This graphic hopefully illustrates what I’m trying to describe:

“A” shows the Rec 709 “bit bucket.”

“B” shows that the bit bucket was designed to encompass roughly six stops without any sort of contrast compression at either end: a difference of one stop in brightness in front of the lens resulted in a difference of one stop on the screen.

“C” is the dynamic range of an average modern camera.

“D” shows what happens when we try to cram those 12 stops into a six stop “bit bucket” without any contrast modification. The steps (or “stops”) are much, much closer together, which results in a flat looking image. If your container is designed to show six stops of dynamic range with appropriate contrast, and you cram twice as many steps into that container, your contrast is going to drop by half. This results in a flat-looking image, because there’s not enough contrast between each step to be pleasing to the eye. (In a very simplistic way this describes why log curves can look so flat.)

“E” shows what happens if we apply an “S” curve to increase contrast. The middle stops are stretched back out so that they match more closely the spacing between the original steps in the Rec 709 example. The higher and lower stops are pushed closer together, or flattened out, because that’s what our eyes do anyway: they compress shadows and highlights and give the mid-tones the most contrast.

“F” shows that those middle six stops have more contrast than those above or below, and are the “sweet spot” of exposure for any HD camera.

Every camera made can see the Rec 709 six-stop dynamic range easily, so it’s fairly simple to pre-light if we know that the really important stuff should appear within that range: flesh tones, important shadow detail, and important highlight detail. We’ll typically light for a greater dynamic range because bright highlights and dark shadows make images much more interesting, but for ballpark pre-lighting of a set before the camera arrives it’s safe to put everything important within that range.

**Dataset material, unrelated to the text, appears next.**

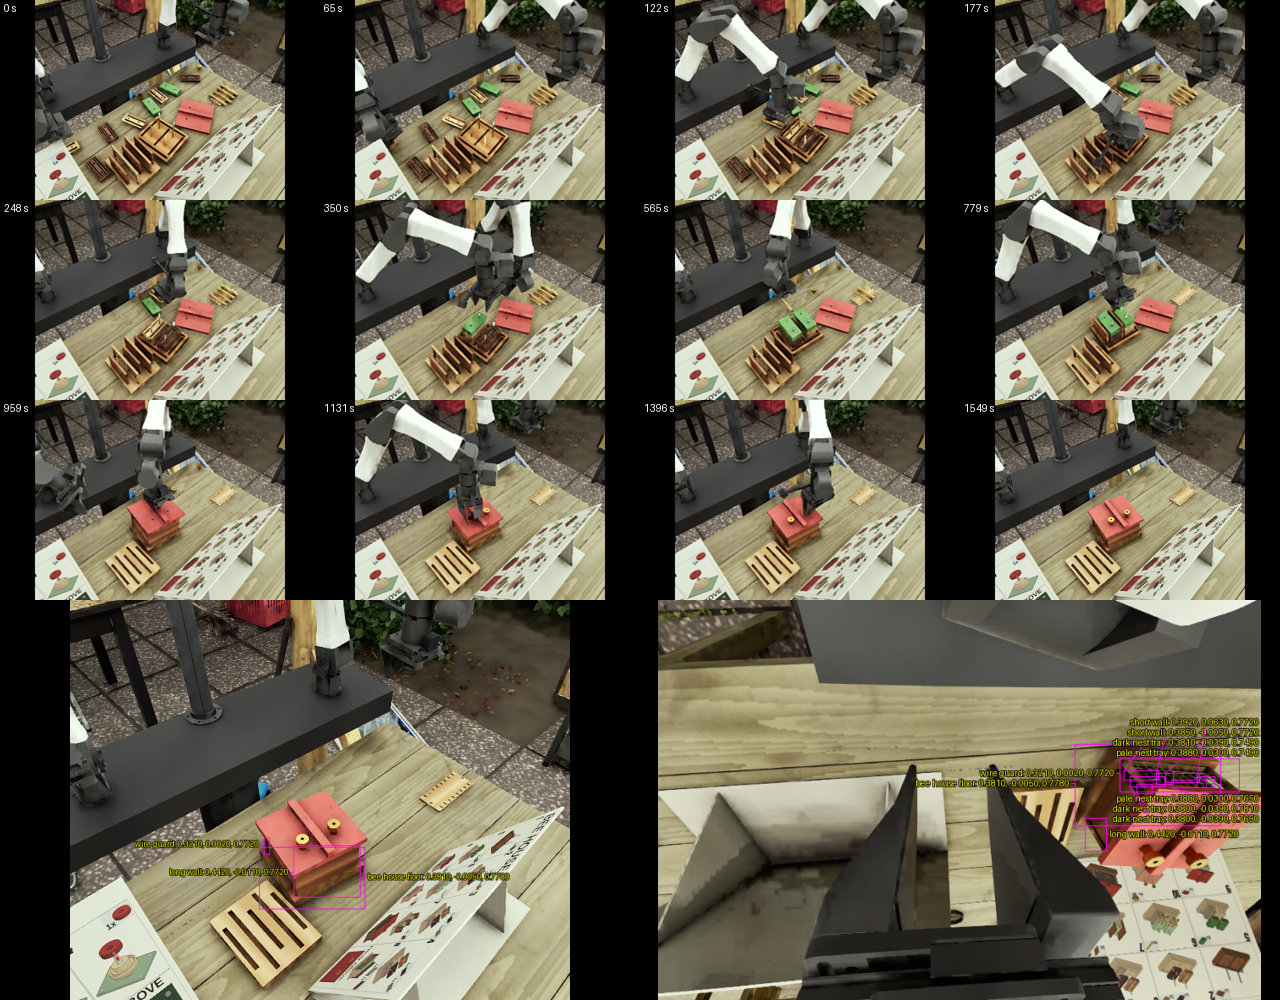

This brings me back to incident meters. What I discovered recently (and maybe I’m a bit dense for not figuring this out earlier) is that Rec 709’s roughly six stop limit encompasses typical highlight and shadow detail under normal circumstances. The easiest way to see this is to look at a color chart, either a DSC Labs Chroma du Monde or a Macbeth Color Checker.

In both cases, white is 2-2.4 stops brighter than middle (18%) gray because that’s how bright something is when it reflects 100% of the light hitting it. Here’s the math:

18% * 2 = 36% reflectance (average caucasian flesh tone, one stop brighter than 18% gray)

36% * 2 = 72% reflectance (bright caucasian flesh tone, two stops brighter than 18% gray)

72% + (.4 * 72%) = 100% (white, or 2.4 stops brighter than 18% gray)

The standard for 100% reflectance is barium sulfate, which is a very white powder indeed. (The only time you’ll see an object lit brighter than 100% reflectance is if there’s another light hitting it, or if the surface of the object is reflective.) The white chip on a Chroma Du Monde chart, due to its glossy nature, is whiter than can be printed on a matte surface and reflects about 85% of the light hitting it. Matte white and matte black generally end up being about two stops brighter and darker than 18% gray, both of which are well within range of even the cheapest and most crippled camera.


Barium Sulfate. A diffuse surface will never reflect more light than this.

What this means is that if you’re outside with an incident meter and the sun is at your back, an incident meter will tell you an exposure that will allow any HD camera to capture the dynamic range of everything you can see, excluding specular highlights and deep shadows. Everything the sun touches that has a matte surface can be captured with the exposure information on your meter. The brightest highlight that you will see off a matte surface will have a reflected value of no more than 2.4 stops brighter than your incident meter reading.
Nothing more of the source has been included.